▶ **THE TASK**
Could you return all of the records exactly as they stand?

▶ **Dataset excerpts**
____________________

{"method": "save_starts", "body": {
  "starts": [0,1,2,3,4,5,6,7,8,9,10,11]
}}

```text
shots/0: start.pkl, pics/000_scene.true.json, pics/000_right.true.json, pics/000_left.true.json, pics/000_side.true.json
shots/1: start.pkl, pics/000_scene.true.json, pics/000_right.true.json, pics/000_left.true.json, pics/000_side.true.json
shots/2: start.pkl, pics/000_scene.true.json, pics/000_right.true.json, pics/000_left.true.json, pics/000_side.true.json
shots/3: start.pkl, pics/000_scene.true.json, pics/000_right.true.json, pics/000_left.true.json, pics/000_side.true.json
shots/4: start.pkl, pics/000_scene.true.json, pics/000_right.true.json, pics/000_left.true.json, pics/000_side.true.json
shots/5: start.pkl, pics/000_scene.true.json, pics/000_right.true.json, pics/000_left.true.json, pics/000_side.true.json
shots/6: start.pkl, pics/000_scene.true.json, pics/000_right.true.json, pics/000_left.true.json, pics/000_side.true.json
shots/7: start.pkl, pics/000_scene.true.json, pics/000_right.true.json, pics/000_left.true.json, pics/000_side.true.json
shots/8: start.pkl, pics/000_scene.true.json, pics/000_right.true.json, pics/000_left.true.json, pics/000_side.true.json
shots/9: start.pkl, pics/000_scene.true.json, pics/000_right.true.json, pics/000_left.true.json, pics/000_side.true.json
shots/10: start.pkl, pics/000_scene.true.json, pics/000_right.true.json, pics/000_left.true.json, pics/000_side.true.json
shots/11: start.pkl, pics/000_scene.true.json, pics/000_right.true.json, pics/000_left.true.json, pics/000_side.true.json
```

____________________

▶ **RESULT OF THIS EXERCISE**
{"method": "save_starts", "body": {
  "starts": [0,1,2,3,4,5,6,7,8,9,10,11]
}}

```text
shots/0: start.pkl, pics/000_scene.true.json, pics/000_right.true.json, pics/000_left.true.json, pics/000_side.true.json
shots/1: start.pkl, pics/000_scene.true.json, pics/000_right.true.json, pics/000_left.true.json, pics/000_side.true.json
shots/2: start.pkl, pics/000_scene.true.json, pics/000_right.true.json, pics/000_left.true.json, pics/000_side.true.json
shots/3: start.pkl, pics/000_scene.true.json, pics/000_right.true.json, pics/000_left.true.json, pics/000_side.true.json
shots/4: start.pkl, pics/000_scene.true.json, pics/000_right.true.json, pics/000_left.true.json, pics/000_side.true.json
shots/5: start.pkl, pics/000_scene.true.json, pics/000_right.true.json, pics/000_left.true.json, pics/000_side.true.json
shots/6: start.pkl, pics/000_scene.true.json, pics/000_right.true.json, pics/000_left.true.json, pics/000_side.true.json
shots/7: start.pkl, pics/000_scene.true.json, pics/000_right.true.json, pics/000_left.true.json, pics/000_side.true.json
shots/8: start.pkl, pics/000_scene.true.json, pics/000_right.true.json, pics/000_left.true.json, pics/000_side.true.json
shots/9: start.pkl, pics/000_scene.true.json, pics/000_right.true.json, pics/000_left.true.json, pics/000_side.true.json
shots/10: start.pkl, pics/000_scene.true.json, pics/000_right.true.json, pics/000_left.true.json, pics/000_side.true.json
shots/11: start.pkl, pics/000_scene.true.json, pics/000_right.true.json, pics/000_left.true.json, pics/000_side.true.json
```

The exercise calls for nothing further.